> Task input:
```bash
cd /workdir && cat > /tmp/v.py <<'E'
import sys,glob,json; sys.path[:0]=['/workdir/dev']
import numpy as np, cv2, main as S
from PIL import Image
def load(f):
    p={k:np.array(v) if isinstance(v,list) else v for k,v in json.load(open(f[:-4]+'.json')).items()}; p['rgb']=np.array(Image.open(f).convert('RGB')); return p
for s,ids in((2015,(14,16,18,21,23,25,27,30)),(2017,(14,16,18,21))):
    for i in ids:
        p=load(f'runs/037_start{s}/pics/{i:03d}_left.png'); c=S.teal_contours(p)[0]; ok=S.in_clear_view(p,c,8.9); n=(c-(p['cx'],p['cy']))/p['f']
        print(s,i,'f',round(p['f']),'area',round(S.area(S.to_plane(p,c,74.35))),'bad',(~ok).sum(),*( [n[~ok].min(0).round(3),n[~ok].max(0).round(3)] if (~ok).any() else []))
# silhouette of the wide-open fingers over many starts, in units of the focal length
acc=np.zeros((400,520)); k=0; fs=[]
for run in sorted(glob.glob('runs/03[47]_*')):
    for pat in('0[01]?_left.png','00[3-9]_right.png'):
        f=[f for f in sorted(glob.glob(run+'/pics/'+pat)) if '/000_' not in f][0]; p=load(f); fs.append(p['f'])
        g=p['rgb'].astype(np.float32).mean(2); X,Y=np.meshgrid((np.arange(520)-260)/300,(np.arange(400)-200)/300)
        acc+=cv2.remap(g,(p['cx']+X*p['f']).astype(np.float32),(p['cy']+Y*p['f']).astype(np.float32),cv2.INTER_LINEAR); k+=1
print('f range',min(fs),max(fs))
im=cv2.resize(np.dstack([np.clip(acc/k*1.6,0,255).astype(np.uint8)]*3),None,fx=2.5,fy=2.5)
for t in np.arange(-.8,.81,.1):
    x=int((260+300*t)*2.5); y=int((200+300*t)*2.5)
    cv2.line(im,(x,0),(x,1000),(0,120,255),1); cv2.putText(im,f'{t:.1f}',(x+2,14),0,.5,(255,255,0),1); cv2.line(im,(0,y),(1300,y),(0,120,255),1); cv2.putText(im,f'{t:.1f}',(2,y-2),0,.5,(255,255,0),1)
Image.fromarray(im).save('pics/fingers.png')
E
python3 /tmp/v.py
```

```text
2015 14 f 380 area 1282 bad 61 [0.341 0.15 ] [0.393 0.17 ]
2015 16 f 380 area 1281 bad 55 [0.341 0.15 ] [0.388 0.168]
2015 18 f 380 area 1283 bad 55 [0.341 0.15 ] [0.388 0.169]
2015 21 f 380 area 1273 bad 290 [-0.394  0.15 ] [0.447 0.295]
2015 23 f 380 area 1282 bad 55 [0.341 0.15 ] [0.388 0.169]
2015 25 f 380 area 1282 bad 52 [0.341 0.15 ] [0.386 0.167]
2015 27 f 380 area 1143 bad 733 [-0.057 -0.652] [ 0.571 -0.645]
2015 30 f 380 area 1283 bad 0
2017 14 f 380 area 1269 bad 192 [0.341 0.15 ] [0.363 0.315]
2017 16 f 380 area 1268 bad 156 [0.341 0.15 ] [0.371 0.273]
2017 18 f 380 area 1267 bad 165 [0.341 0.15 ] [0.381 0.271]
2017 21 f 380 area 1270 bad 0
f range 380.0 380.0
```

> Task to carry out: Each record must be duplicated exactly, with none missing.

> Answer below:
```bash
cd /workdir && cat > /tmp/v.py <<'E'
import sys,glob,json; sys.path[:0]=['/workdir/dev']
import numpy as np, cv2, main as S
from PIL import Image
def load(f):
    p={k:np.array(v) if isinstance(v,list) else v for k,v in json.load(open(f[:-4]+'.json')).items()}; p['rgb']=np.array(Image.open(f).convert('RGB')); return p
for s,ids in((2015,(14,16,18,21,23,25,27,30)),(2017,(14,16,18,21))):
    for i in ids:
        p=load(f'runs/037_start{s}/pics/{i:03d}_left.png'); c=S.teal_contours(p)[0]; ok=S.in_clear_view(p,c,8.9); n=(c-(p['cx'],p['cy']))/p['f']
        print(s,i,'f',round(p['f']),'area',round(S.area(S.to_plane(p,c,74.35))),'bad',(~ok).sum(),*( [n[~ok].min(0).round(3),n[~ok].max(0).round(3)] if (~ok).any() else []))
# silhouette of the wide-open fingers over many starts, in units of the focal length
acc=np.zeros((400,520)); k=0; fs=[]
for run in sorted(glob.glob('runs/03[47]_*')):
    for pat in('0[01]?_left.png','00[3-9]_right.png'):
        f=[f for f in sorted(glob.glob(run+'/pics/'+pat)) if '/000_' not in f][0]; p=load(f); fs.append(p['f'])
        g=p['rgb'].astype(np.float32).mean(2); X,Y=np.meshgrid((np.arange(520)-260)/300,(np.arange(400)-200)/300)
        acc+=cv2.remap(g,(p['cx']+X*p['f']).astype(np.float32),(p['cy']+Y*p['f']).astype(np.float32),cv2.INTER_LINEAR); k+=1
print('f range',min(fs),max(fs))
im=cv2.resize(np.dstack([np.clip(acc/k*1.6,0,255).astype(np.uint8)]*3),None,fx=2.5,fy=2.5)
for t in np.arange(-.8,.81,.1):
    x=int((260+300*t)*2.5); y=int((200+300*t)*2.5)
    cv2.line(im,(x,0),(x,1000),(0,120,255),1); cv2.putText(im,f'{t:.1f}',(x+2,14),0,.5,(255,255,0),1); cv2.line(im,(0,y),(1300,y),(0,120,255),1); cv2.putText(im,f'{t:.1f}',(2,y-2),0,.5,(255,255,0),1)
Image.fromarray(im).save('pics/fingers.png')
E
python3 /tmp/v.py
```

```text
2015 14 f 380 area 1282 bad 61 [0.341 0.15 ] [0.393 0.17 ]
2015 16 f 380 area 1281 bad 55 [0.341 0.15 ] [0.388 0.168]
2015 18 f 380 area 1283 bad 55 [0.341 0.15 ] [0.388 0.169]
2015 21 f 380 area 1273 bad 290 [-0.394  0.15 ] [0.447 0.295]
2015 23 f 380 area 1282 bad 55 [0.341 0.15 ] [0.388 0.169]
2015 25 f 380 area 1282 bad 52 [0.341 0.15 ] [0.386 0.167]
2015 27 f 380 area 1143 bad 733 [-0.057 -0.652] [ 0.571 -0.645]
2015 30 f 380 area 1283 bad 0
2017 14 f 380 area 1269 bad 192 [0.341 0.15 ] [0.363 0.315]
2017 16 f 380 area 1268 bad 156 [0.341 0.15 ] [0.371 0.273]
2017 18 f 380 area 1267 bad 165 [0.341 0.15 ] [0.381 0.271]
2017 21 f 380 area 1270 bad 0
f range 380.0 380.0
```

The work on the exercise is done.